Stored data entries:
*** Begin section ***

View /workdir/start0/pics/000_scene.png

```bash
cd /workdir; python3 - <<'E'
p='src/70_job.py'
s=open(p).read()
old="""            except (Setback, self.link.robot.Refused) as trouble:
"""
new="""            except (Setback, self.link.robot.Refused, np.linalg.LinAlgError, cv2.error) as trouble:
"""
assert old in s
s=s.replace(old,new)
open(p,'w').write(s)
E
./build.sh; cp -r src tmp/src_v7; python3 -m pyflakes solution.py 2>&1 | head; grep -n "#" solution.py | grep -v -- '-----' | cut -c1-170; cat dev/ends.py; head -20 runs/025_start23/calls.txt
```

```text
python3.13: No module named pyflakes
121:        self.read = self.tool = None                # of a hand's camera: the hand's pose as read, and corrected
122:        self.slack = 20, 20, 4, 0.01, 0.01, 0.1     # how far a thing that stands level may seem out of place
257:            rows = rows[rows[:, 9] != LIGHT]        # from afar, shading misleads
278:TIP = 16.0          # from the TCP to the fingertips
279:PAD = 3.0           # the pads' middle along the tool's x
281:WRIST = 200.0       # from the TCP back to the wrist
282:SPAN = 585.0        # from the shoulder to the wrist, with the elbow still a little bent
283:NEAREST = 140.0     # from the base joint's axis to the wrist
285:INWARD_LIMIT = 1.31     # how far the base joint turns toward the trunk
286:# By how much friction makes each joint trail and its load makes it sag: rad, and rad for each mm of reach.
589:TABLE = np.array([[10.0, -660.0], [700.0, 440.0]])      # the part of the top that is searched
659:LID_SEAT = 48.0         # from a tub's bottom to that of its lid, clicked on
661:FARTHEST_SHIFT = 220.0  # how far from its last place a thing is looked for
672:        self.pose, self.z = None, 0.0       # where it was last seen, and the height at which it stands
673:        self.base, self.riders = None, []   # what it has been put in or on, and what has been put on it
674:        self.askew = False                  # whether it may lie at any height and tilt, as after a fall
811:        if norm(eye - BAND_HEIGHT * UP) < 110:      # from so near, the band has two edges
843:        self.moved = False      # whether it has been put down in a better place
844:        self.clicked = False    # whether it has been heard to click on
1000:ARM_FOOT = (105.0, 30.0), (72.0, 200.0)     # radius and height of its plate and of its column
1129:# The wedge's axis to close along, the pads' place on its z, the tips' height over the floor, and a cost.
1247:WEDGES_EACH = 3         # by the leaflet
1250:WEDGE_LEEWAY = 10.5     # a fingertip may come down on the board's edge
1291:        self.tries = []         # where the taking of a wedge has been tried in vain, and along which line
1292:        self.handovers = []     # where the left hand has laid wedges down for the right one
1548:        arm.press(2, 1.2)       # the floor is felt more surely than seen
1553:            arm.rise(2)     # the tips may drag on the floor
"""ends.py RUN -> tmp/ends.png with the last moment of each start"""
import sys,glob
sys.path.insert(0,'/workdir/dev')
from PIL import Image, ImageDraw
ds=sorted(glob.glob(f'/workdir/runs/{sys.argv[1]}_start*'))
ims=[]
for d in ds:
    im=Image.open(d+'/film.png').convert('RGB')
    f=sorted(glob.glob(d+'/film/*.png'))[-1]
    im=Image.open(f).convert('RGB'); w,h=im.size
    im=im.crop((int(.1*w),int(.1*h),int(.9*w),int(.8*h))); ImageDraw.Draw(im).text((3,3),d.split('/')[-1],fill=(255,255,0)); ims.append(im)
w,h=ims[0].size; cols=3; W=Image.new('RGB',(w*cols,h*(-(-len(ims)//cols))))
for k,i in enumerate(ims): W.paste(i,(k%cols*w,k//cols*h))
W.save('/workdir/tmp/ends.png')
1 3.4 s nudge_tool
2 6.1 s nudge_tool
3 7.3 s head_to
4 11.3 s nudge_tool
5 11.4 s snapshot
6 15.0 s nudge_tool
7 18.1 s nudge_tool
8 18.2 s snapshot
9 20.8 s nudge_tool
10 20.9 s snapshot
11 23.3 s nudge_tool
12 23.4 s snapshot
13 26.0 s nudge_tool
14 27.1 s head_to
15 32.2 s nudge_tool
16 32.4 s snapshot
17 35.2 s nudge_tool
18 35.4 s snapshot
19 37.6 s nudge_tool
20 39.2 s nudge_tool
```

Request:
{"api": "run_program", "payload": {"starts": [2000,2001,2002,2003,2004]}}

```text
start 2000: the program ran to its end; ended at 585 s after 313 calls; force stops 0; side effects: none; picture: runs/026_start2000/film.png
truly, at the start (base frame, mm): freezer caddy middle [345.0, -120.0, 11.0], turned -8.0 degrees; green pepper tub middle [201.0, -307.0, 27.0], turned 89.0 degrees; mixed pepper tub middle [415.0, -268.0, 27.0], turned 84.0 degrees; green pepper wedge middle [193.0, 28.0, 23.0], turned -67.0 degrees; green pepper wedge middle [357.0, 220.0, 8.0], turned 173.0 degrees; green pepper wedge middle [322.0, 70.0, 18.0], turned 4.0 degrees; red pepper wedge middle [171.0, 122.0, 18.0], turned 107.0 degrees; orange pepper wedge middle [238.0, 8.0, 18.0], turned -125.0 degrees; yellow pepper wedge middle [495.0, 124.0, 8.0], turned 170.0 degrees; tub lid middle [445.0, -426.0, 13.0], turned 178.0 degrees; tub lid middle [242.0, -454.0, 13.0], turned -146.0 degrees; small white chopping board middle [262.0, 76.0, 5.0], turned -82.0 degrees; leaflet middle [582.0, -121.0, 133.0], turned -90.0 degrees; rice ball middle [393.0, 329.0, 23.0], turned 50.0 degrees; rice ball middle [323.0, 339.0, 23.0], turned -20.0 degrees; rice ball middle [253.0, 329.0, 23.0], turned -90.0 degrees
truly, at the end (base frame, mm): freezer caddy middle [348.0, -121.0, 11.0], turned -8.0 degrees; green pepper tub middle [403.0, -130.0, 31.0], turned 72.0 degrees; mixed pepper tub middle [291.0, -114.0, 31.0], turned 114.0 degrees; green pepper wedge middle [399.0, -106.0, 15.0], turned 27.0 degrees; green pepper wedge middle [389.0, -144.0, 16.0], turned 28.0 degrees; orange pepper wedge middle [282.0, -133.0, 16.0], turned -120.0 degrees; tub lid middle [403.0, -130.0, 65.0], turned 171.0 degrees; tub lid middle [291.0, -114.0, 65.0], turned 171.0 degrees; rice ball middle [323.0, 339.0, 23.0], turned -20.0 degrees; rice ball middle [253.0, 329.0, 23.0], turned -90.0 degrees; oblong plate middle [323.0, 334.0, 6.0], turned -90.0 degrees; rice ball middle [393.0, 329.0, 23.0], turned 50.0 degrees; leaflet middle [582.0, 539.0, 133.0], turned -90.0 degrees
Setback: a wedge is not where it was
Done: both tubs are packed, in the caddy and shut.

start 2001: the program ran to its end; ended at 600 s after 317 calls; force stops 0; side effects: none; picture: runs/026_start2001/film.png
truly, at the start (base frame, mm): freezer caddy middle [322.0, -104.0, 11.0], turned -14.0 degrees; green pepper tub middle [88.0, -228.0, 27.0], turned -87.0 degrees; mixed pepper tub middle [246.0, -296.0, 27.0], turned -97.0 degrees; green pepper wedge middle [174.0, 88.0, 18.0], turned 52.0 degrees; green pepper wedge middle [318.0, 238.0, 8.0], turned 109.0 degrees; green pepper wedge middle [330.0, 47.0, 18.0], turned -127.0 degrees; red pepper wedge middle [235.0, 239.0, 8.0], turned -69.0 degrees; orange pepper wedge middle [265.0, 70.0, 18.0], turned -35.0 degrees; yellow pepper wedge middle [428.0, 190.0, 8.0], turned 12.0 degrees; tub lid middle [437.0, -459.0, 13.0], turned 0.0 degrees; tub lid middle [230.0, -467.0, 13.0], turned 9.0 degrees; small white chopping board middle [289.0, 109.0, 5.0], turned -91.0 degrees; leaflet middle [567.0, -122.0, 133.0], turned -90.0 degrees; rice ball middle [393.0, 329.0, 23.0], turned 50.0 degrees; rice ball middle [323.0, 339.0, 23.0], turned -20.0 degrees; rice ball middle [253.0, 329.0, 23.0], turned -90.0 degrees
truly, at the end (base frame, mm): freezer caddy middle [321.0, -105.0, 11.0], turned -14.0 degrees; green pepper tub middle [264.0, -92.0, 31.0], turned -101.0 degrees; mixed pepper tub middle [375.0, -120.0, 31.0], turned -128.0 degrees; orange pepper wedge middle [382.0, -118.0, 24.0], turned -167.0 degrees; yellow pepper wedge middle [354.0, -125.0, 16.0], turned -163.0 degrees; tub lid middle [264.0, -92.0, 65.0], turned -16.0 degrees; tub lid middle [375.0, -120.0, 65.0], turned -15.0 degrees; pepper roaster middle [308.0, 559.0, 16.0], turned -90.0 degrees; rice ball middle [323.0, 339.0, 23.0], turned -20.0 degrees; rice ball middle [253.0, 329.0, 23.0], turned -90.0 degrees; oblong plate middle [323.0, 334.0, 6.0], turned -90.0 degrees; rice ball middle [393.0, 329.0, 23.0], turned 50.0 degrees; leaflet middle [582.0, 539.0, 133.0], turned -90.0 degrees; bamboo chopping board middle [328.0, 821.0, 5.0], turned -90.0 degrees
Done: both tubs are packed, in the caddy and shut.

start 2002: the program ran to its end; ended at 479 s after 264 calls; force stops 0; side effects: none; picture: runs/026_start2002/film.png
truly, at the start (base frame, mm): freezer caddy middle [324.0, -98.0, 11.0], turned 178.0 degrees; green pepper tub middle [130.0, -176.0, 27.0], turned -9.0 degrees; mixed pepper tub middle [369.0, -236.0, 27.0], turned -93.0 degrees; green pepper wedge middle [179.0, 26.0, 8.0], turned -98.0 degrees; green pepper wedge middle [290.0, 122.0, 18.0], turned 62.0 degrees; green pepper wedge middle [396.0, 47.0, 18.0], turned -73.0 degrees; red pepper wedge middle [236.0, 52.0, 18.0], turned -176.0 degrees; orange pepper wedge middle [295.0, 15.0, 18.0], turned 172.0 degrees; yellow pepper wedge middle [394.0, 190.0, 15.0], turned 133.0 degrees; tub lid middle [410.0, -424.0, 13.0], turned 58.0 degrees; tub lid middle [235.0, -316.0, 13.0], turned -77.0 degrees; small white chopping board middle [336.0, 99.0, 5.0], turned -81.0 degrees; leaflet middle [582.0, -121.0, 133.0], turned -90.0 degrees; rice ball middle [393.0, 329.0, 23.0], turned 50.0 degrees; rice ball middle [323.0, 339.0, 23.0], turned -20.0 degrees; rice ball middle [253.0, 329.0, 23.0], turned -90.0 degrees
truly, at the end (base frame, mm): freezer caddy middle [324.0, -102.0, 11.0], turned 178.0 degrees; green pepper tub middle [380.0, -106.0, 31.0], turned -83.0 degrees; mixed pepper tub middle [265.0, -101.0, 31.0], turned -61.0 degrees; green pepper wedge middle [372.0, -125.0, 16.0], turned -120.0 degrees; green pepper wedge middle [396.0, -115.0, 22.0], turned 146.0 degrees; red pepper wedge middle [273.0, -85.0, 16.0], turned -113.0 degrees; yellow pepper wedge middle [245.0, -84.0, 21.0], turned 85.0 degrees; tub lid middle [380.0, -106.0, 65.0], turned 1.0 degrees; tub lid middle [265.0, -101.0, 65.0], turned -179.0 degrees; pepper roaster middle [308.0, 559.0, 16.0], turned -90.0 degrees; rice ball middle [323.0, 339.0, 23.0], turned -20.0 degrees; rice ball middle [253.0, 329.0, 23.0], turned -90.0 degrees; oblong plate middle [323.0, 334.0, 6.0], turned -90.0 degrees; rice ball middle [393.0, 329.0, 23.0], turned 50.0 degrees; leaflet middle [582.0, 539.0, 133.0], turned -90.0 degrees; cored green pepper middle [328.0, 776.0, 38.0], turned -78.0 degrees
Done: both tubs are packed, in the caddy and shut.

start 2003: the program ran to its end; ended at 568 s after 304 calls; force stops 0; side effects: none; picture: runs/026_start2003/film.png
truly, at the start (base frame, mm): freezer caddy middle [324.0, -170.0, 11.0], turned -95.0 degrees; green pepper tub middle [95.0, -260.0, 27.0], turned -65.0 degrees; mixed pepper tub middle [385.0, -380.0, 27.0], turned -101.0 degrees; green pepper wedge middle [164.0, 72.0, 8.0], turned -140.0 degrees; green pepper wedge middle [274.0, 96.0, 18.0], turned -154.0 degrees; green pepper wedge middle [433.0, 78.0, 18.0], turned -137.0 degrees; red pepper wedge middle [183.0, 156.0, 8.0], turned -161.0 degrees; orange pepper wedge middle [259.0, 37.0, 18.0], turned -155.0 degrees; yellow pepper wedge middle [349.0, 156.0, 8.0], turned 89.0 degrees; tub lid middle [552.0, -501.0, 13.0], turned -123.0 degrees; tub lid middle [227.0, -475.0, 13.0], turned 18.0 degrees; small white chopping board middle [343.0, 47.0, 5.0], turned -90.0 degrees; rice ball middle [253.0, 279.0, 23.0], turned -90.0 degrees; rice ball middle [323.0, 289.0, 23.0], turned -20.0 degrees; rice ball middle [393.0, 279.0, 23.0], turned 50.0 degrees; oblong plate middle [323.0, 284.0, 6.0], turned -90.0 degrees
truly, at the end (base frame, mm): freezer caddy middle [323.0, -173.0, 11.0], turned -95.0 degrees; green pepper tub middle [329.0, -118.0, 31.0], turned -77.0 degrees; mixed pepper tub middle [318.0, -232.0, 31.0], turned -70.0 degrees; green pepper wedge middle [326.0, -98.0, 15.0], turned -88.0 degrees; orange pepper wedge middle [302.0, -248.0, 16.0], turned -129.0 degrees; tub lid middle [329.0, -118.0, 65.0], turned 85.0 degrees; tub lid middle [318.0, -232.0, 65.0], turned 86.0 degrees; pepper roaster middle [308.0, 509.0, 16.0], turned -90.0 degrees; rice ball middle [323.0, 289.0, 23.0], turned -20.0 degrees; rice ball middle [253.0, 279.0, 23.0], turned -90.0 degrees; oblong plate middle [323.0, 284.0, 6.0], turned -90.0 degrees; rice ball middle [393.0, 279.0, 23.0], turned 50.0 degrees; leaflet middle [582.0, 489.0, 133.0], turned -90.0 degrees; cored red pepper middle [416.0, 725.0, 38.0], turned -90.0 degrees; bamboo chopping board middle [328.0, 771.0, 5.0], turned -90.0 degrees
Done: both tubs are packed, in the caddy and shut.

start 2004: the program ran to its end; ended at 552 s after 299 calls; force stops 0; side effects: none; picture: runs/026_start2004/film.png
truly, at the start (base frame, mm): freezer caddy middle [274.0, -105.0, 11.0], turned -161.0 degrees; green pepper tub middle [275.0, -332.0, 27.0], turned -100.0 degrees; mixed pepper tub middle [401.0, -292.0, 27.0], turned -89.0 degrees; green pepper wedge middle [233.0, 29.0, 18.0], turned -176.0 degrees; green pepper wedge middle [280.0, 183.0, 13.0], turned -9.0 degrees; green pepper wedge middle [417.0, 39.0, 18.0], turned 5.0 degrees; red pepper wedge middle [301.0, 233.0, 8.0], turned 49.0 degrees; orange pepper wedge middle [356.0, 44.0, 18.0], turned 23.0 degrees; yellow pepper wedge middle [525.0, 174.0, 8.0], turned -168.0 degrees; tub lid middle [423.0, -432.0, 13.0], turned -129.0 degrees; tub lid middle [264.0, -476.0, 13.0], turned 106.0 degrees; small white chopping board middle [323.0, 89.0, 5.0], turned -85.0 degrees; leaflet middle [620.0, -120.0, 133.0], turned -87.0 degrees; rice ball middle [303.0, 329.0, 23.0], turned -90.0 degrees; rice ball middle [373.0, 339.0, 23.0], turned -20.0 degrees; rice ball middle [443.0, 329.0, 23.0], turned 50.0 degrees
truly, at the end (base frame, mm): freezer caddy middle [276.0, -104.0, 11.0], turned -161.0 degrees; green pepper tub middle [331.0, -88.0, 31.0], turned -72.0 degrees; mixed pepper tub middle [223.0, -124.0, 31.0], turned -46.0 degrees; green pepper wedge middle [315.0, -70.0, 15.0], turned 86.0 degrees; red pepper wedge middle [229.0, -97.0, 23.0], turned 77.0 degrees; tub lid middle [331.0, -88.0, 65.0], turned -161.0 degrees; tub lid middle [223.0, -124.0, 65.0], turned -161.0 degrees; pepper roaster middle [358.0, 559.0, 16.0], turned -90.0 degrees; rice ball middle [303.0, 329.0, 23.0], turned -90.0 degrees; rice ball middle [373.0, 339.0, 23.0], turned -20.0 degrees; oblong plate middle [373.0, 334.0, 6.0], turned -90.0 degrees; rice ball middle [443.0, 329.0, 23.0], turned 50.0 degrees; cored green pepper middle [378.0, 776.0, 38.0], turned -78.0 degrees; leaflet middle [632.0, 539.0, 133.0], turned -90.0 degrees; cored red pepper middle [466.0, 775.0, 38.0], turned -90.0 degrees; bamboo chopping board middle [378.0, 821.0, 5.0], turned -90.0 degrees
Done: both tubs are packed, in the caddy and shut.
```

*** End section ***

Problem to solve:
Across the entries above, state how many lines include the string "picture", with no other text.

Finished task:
5